Mrs. FMF came in to the shack and said “Can we go to Nazaré?” and I asked where it was and she said “Portugal on the coast, they have huge waves that people surf, it looks lovely.” And so I did a bit of digging and found where it was and checked if there were any SOTA summits near. There were enough for a family holiday so I set about organising our 1st foreign family holiday that wasn’t a package deal. This is a bit scary because I have plenty of experience buying plane tickets and hiring cars and finding cheap hotels for just me, something for the family for a week was a new experience. Anyway EasyJet fly Edinburgh <> Lisbon although flights are early morning we got up a 3am to get to Edinburgh for 4.15 to check in and clear security and we checked out on our return at 4.30am to get to Lisbon in time (especially as hire car return was not too obvious when I drove the return trip on Google earth!) It turns out I found a fab hotel (the AC could produce ice cubes almost, the wifi was fast, 125 channels on TV 75% in English, the breakfasts were phenomenal and the room was just perfect with posh bed linen and lovely fluffy towels.)

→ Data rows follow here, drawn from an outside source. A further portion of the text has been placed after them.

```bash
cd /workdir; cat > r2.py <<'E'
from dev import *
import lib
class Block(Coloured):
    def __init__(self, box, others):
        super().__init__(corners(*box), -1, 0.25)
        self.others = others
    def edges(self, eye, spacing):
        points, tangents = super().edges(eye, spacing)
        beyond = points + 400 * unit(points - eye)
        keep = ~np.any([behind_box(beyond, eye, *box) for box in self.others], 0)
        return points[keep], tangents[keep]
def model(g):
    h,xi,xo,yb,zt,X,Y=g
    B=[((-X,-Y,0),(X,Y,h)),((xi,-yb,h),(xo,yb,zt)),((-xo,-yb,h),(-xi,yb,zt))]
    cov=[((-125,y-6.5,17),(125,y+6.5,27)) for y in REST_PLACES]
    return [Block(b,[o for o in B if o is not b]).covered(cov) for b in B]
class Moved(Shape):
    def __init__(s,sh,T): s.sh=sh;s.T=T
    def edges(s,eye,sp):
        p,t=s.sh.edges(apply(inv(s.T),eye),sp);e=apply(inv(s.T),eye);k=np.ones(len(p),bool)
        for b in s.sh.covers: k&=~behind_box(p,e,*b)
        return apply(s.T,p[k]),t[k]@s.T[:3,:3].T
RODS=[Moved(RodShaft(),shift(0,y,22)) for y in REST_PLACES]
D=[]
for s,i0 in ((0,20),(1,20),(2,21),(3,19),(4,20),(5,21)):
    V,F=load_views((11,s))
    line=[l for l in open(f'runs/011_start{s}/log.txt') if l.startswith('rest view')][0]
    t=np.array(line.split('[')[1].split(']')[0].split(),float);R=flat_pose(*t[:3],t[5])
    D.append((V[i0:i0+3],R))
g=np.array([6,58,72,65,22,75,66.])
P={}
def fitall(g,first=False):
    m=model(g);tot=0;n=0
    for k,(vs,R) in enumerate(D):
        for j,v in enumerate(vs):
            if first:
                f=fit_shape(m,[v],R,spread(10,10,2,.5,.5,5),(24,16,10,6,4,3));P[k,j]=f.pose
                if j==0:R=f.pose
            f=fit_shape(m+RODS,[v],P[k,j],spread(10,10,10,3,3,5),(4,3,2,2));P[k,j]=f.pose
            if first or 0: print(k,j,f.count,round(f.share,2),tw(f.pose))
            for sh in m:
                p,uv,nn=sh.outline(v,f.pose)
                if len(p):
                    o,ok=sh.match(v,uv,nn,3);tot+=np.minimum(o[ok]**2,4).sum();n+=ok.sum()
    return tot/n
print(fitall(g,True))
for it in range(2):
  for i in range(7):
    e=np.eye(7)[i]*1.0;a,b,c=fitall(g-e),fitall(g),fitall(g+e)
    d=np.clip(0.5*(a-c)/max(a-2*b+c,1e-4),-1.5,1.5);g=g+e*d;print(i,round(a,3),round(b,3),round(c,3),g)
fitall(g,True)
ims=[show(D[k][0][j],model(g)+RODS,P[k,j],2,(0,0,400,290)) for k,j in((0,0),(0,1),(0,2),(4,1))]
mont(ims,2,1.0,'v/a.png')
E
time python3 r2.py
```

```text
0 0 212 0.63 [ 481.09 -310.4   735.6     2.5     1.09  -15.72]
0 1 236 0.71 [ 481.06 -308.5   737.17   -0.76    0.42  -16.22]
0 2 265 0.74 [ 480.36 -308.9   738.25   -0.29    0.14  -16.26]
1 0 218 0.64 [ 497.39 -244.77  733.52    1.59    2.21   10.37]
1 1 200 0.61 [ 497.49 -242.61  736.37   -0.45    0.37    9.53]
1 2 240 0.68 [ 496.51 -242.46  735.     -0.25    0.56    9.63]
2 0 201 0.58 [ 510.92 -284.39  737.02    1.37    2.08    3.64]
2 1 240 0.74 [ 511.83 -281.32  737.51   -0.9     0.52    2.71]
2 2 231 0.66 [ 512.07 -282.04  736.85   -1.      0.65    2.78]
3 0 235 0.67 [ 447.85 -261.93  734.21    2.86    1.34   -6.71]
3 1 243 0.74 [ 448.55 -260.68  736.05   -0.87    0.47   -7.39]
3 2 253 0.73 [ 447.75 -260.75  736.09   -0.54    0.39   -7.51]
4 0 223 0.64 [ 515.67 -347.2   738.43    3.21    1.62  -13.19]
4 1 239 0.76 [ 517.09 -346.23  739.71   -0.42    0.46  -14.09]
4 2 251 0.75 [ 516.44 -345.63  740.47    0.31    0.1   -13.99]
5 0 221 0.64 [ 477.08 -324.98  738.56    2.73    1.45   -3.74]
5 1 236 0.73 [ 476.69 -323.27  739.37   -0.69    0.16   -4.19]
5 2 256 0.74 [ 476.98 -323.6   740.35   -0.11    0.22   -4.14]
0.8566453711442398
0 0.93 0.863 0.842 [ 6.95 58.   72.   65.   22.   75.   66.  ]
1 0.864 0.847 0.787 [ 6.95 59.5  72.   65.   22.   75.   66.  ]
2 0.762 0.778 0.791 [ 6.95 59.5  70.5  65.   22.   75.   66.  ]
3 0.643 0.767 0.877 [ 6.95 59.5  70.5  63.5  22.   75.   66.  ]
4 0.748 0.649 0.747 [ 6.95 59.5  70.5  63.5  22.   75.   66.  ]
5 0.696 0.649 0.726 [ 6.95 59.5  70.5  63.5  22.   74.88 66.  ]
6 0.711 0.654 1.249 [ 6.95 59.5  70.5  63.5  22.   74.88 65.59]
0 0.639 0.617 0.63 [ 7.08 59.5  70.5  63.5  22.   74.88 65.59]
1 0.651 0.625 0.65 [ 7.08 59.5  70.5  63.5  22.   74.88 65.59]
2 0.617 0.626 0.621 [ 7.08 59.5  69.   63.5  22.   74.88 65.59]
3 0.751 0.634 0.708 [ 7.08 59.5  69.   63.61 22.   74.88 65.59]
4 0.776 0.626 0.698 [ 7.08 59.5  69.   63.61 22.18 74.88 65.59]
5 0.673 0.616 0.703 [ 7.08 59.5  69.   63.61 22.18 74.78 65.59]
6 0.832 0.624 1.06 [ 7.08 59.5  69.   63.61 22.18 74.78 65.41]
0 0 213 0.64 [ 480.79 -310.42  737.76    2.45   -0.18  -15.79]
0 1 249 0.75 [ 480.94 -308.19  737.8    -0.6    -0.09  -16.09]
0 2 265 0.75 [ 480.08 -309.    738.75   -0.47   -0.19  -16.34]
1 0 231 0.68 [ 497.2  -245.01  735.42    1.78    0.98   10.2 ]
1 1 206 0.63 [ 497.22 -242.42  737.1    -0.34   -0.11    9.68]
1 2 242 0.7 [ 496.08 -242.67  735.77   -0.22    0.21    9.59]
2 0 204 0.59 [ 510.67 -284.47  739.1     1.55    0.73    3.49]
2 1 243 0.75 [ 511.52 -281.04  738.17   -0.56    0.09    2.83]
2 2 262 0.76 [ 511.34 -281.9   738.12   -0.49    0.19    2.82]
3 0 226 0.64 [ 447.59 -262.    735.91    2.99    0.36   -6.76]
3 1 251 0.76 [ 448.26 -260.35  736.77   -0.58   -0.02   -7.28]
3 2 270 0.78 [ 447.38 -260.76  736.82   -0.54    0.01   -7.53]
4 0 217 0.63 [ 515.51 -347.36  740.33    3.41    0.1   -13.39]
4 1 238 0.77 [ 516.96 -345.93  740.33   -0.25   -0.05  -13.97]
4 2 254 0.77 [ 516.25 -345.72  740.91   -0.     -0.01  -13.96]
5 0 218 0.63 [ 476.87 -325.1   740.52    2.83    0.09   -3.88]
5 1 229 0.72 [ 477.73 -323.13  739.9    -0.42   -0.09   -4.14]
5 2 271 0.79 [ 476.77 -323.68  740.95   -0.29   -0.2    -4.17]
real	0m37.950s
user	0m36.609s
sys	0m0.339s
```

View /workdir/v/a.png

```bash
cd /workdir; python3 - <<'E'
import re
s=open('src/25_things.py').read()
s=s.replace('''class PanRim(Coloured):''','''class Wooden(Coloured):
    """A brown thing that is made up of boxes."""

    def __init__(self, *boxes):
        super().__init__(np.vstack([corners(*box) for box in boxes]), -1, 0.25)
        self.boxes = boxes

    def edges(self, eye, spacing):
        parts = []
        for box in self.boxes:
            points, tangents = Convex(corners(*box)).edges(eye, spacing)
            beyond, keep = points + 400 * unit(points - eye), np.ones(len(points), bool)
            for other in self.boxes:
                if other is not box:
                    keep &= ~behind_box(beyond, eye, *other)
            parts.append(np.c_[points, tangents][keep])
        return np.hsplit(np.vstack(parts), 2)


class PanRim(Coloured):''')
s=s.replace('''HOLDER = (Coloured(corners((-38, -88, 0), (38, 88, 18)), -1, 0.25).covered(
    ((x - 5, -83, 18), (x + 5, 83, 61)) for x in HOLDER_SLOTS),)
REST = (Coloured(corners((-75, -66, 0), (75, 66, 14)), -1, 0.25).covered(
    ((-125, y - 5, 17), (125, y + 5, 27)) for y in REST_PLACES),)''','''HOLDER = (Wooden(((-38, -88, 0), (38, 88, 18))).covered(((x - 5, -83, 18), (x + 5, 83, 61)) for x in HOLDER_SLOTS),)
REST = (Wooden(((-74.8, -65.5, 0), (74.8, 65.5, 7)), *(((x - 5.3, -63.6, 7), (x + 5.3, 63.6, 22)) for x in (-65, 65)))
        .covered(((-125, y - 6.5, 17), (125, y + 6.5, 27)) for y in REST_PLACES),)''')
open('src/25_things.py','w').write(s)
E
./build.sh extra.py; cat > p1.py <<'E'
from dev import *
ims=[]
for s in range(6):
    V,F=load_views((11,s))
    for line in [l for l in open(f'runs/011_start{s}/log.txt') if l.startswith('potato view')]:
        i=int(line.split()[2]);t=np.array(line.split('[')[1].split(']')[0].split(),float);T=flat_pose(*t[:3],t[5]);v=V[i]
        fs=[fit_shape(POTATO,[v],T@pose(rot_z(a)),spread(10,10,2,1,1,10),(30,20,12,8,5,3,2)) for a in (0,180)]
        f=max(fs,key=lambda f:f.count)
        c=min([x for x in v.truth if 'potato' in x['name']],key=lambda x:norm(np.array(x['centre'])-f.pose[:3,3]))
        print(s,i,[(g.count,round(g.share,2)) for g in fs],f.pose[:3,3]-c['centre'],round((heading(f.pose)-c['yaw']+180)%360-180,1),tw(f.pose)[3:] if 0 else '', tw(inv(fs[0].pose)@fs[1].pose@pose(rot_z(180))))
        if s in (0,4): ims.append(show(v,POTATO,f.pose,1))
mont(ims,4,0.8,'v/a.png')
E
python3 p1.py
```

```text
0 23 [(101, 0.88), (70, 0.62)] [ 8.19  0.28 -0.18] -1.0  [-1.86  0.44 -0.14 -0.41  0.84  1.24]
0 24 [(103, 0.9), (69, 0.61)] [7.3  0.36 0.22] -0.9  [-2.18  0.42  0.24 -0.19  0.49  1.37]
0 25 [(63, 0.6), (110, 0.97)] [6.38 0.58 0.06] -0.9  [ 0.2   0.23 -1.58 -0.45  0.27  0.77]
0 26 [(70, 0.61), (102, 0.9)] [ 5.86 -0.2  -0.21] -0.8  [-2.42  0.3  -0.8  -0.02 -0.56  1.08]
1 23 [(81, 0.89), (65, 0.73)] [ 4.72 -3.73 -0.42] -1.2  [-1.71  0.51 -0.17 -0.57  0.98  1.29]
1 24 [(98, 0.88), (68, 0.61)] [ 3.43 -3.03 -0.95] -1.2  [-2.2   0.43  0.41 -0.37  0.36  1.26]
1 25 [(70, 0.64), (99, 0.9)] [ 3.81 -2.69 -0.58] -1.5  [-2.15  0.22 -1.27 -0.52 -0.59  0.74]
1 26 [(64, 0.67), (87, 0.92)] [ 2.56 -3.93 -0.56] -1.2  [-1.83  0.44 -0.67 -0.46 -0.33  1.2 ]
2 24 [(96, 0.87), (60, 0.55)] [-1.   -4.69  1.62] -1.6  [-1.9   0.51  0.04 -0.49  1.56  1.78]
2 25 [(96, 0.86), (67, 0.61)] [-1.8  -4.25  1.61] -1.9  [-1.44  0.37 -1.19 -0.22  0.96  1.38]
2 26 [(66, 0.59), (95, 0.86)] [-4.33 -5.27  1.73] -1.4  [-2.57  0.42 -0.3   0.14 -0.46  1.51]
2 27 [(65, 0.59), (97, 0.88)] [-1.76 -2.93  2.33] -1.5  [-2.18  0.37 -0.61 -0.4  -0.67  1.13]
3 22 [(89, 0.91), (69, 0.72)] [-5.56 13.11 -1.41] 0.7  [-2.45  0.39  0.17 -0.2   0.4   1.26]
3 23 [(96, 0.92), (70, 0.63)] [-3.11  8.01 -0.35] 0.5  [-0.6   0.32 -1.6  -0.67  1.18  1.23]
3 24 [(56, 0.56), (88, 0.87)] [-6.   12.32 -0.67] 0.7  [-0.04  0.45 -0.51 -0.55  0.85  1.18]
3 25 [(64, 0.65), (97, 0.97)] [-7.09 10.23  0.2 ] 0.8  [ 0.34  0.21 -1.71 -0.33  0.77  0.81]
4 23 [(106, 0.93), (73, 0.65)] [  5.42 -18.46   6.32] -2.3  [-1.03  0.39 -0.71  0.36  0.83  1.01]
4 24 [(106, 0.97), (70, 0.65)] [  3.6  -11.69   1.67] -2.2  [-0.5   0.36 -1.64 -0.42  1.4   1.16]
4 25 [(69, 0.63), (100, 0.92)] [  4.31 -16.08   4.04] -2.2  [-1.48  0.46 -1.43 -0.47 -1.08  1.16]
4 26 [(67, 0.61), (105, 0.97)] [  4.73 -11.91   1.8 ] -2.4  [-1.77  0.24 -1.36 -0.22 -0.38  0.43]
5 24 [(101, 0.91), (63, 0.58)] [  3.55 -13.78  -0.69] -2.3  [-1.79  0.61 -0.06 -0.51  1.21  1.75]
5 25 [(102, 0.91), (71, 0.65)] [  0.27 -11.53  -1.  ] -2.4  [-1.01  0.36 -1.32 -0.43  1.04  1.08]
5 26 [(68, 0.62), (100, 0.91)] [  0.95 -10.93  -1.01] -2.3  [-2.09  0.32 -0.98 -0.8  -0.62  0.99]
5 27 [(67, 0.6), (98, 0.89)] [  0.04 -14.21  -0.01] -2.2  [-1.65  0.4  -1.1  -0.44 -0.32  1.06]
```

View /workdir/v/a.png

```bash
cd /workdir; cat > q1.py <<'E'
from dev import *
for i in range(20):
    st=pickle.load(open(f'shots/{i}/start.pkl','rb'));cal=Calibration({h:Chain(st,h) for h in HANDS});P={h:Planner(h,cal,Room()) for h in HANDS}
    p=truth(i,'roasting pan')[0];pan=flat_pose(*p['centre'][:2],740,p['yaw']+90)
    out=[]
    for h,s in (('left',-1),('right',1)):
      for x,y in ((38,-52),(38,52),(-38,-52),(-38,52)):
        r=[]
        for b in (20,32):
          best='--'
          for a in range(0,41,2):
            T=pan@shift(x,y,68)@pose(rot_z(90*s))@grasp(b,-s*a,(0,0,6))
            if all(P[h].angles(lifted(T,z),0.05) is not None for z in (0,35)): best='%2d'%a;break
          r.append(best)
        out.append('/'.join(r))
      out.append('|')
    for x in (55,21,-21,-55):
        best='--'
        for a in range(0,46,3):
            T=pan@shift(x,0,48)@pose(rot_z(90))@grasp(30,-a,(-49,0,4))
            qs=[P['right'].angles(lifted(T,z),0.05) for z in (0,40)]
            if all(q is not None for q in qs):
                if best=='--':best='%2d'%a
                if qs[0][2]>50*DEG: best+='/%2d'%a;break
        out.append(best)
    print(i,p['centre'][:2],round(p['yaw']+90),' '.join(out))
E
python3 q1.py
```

So we had a wonderful family holiday and I tagged on some SOTA. I could have done more but i had just one day for me SOTAing whilst Mrs. and Miss FMF ran up my credit card bill at the poolside bar and pampered themselves. I located 5 reasonably easy summits, one is a drive on but 100km away. The two I did were about 50km by road from the hotel. Not too far away as I wasn’t missing breakfast and was on holiday not on a mad activating rush. If I’d have skipped breakfast and pushed myself I could have bagged 3 but hey, that’s a reason to return to Portugal!
I’ve done plenty of activations outwith the UK involving flying and airport security and Lithium batteries and lugging heavy FT817s or lighter KX2s. It becomes a drag having it in your carryon bags and getting past security. This time I was using my QCX setup designed specifically for these situations. 20m QCX mini, 30m QCX mini (does 40m at reduced power), 5m travel pole, trapped EFHW (resonant 20/30/40) but with AA5TB style match unit will match on 40/30/20/17/15/12/10m, not that we had so many bands. Power is 3x 18650 cells that get taken through security inside a USB power pack. Everything bar the 18650 power packs were in the checked luggage, so I had my laptop, psu, USB power packs, camera and drugs in my carryon, noticeably lighter than normal.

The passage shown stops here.